Last week, Carter announced that the Pentagon plans to send a special operations team to Iraq to conduct raids, capture ISIL leaders and free hostages. The unit is expected to include 100 troops. He also committed to adding more special forces advisers to a 50-man unit scheduled to train fighters in Syria.
The Pentagon maintains that Iraqi forces have made progress in retaking Ramadi, the provincial capital in the western part of the country, from ISIL fighters. Last month, Kurdish fighters wrested control of the village of Sinjar in northern Iraq from the Islamic State. In Syria, U.S. warplanes have destroyed oil tankers and infrastructure that ISIL relies on to finance its attacks.
McCain derided the Pentagon’s strategy as too limited and moving too slowly to deal with the ISIL threat. He called for a larger force of U.S. troops in Iraq and Syria. Those forces would train and advise Iraqi forces and embed them closer to the fight, including troops who can call in airstrikes. He also advocated sending U.S. troops to help retake Raqqa, the Islamic State’s de facto capital in Syria.
Sen.
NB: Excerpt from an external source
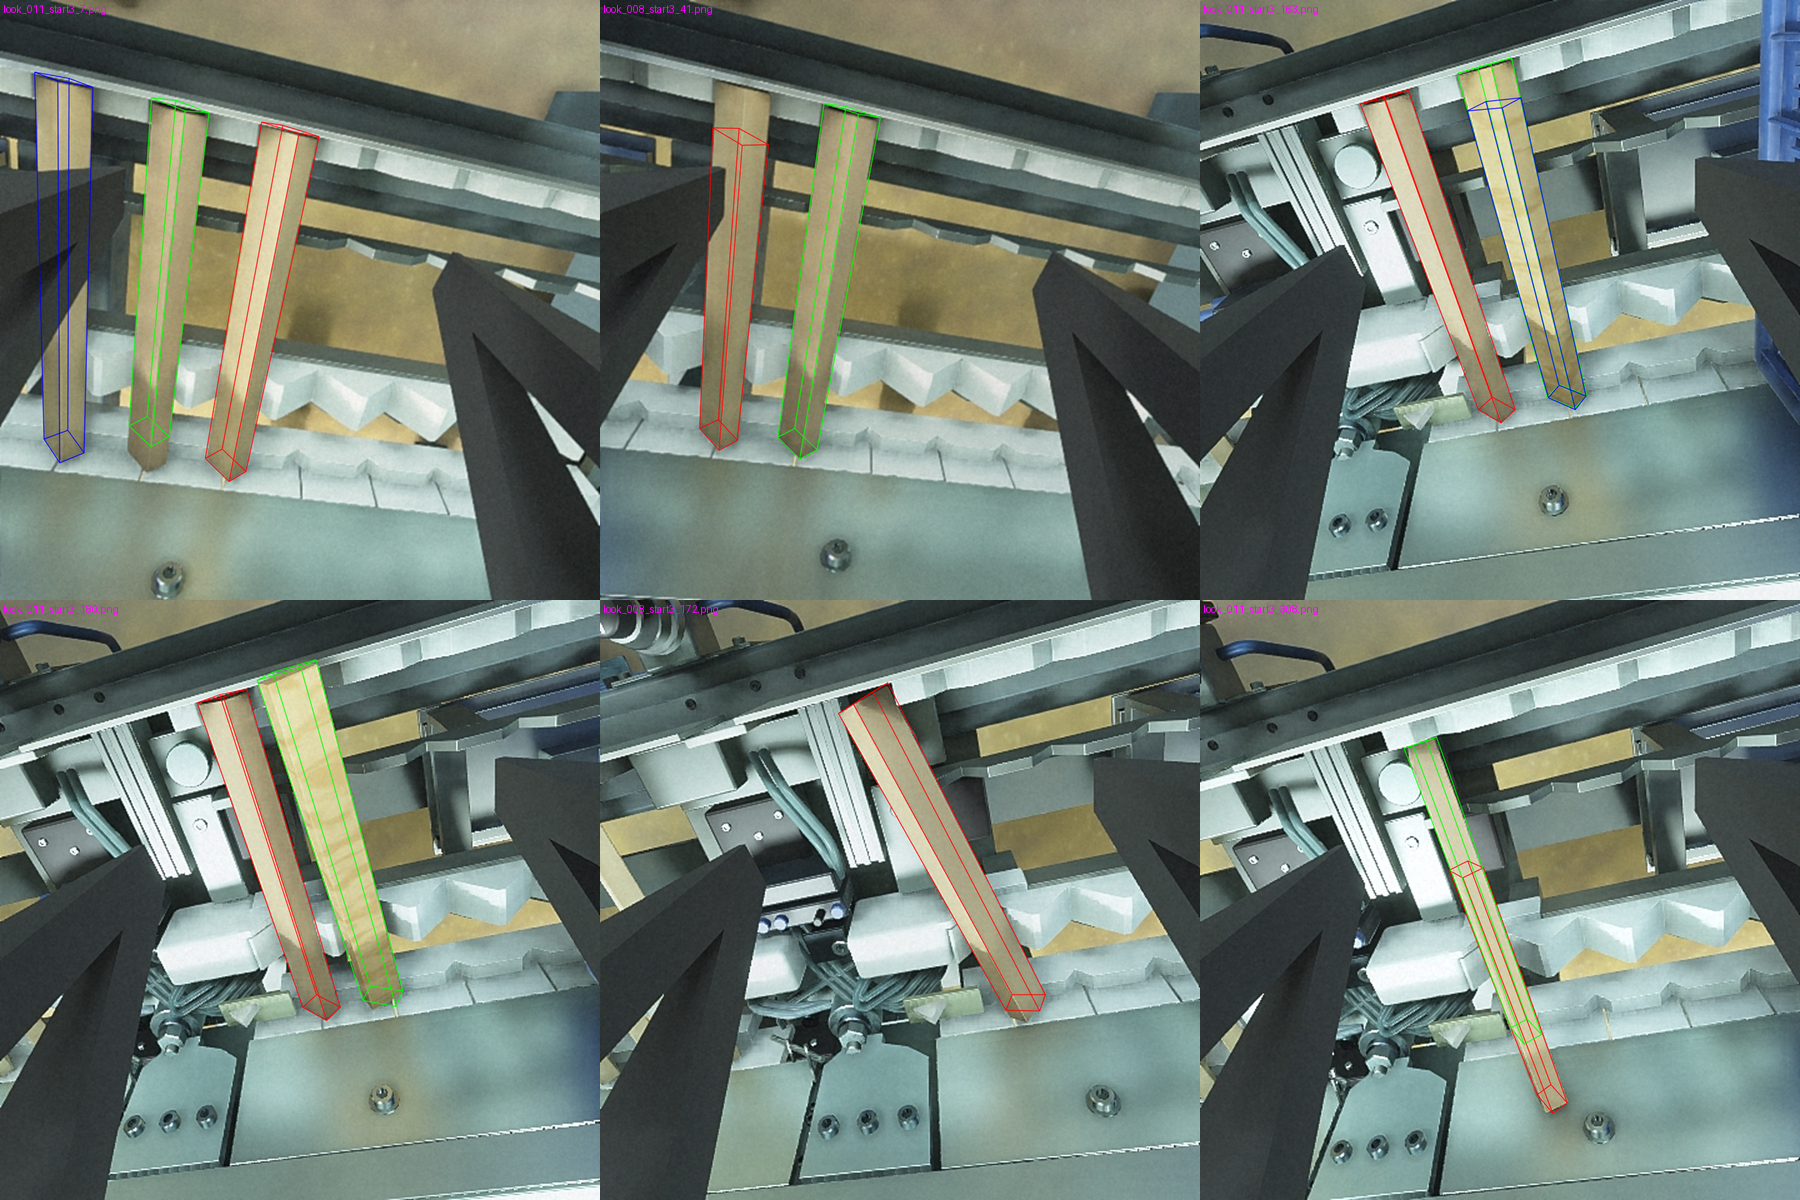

Jack Reed of Rhode Island, the ranking Democrat on the committee, said deploying a significant force of U.S. troops to the region would be counterproductive.
“Putting large numbers of U.S. troops on the ground in Iraq and Syria would play directly into the ISIL narrative we are working to defeat – potentially providing our enemies a propaganda victory that could be exploited for recruiting and fundraising purposes,” Reed said.